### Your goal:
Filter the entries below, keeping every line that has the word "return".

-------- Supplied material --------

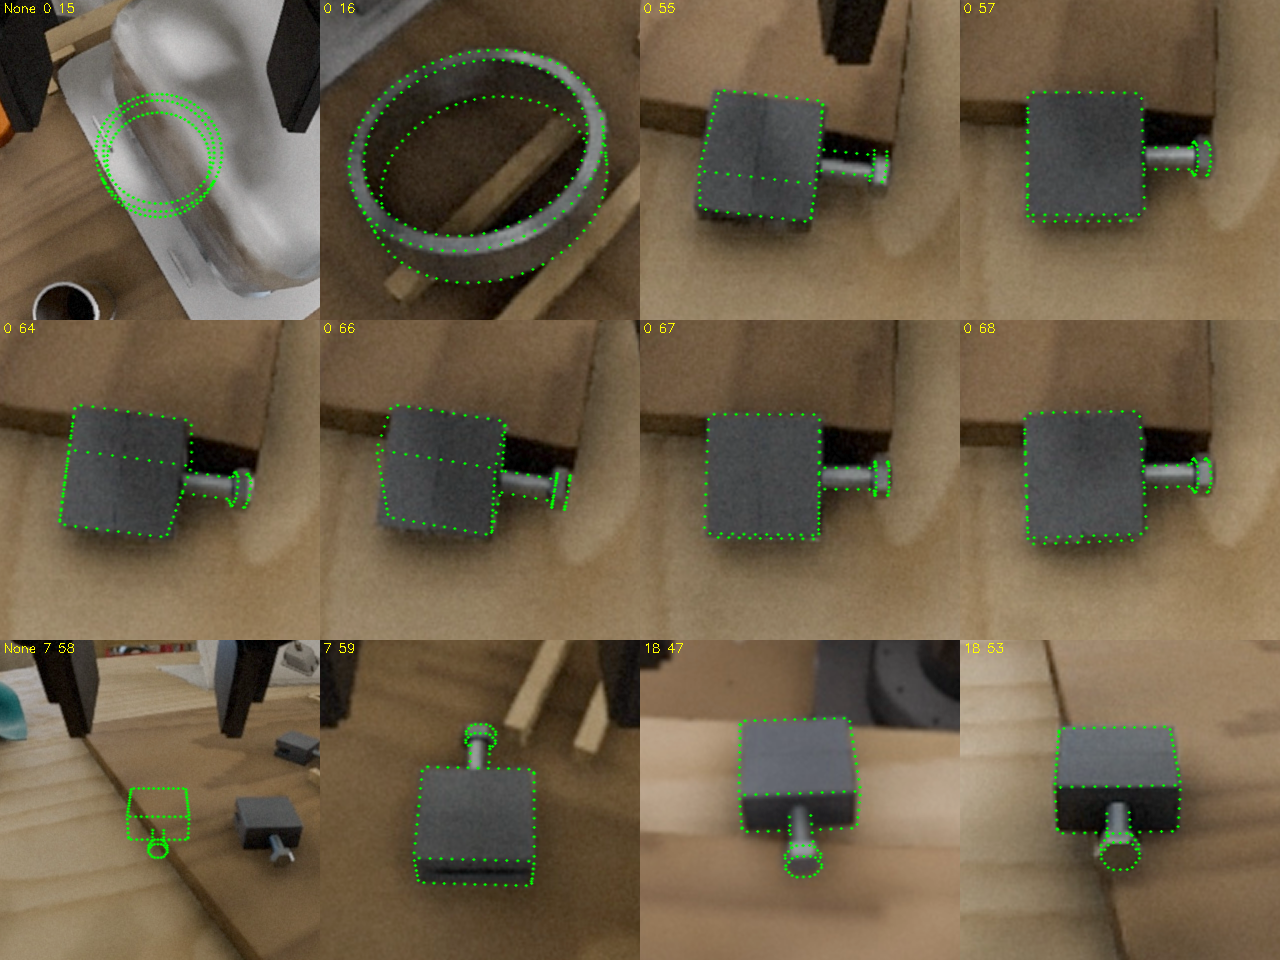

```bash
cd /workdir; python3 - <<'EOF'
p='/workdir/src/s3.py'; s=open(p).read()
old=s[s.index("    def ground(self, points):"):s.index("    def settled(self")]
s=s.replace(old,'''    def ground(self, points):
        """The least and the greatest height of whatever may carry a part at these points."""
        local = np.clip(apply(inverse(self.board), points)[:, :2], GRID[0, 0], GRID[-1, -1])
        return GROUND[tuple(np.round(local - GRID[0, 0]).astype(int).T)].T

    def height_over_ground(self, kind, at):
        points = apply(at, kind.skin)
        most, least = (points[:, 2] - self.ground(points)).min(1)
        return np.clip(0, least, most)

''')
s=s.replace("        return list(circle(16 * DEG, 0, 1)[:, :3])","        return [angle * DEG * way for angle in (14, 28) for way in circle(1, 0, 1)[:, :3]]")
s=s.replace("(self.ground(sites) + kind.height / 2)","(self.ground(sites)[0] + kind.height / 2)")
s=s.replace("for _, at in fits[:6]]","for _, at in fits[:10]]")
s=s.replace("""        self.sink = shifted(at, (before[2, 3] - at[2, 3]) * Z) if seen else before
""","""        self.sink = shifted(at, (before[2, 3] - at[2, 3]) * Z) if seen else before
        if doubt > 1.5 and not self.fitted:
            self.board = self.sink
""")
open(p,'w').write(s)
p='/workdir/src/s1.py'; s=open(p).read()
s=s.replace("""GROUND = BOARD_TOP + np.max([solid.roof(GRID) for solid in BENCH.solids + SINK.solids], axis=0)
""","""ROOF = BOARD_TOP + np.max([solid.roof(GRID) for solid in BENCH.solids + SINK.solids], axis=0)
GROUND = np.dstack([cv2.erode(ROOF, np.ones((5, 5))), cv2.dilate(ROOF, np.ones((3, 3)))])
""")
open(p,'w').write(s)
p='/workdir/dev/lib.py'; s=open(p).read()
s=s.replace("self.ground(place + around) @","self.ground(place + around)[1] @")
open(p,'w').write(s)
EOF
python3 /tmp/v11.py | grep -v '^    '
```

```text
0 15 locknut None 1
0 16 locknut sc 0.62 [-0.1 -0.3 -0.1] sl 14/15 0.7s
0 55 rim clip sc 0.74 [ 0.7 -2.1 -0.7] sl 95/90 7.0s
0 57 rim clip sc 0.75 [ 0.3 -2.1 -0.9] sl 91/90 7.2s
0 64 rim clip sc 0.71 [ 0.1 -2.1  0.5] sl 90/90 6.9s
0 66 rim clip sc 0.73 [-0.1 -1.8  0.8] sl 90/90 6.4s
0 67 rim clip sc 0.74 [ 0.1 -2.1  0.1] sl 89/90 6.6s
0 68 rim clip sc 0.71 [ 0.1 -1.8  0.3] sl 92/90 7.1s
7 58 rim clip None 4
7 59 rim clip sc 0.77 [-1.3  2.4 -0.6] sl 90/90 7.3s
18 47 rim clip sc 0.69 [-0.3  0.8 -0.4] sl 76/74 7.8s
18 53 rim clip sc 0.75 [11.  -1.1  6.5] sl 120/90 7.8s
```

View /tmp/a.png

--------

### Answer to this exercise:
        return GROUND[tuple(np.round(local - GRID[0, 0]).astype(int).T)].T
        return np.clip(0, least, most)
s=s.replace("        return list(circle(16 * DEG, 0, 1)[:, :3])","        return [angle * DEG * way for angle in (14, 28) for way in circle(1, 0, 1)[:, :3]]")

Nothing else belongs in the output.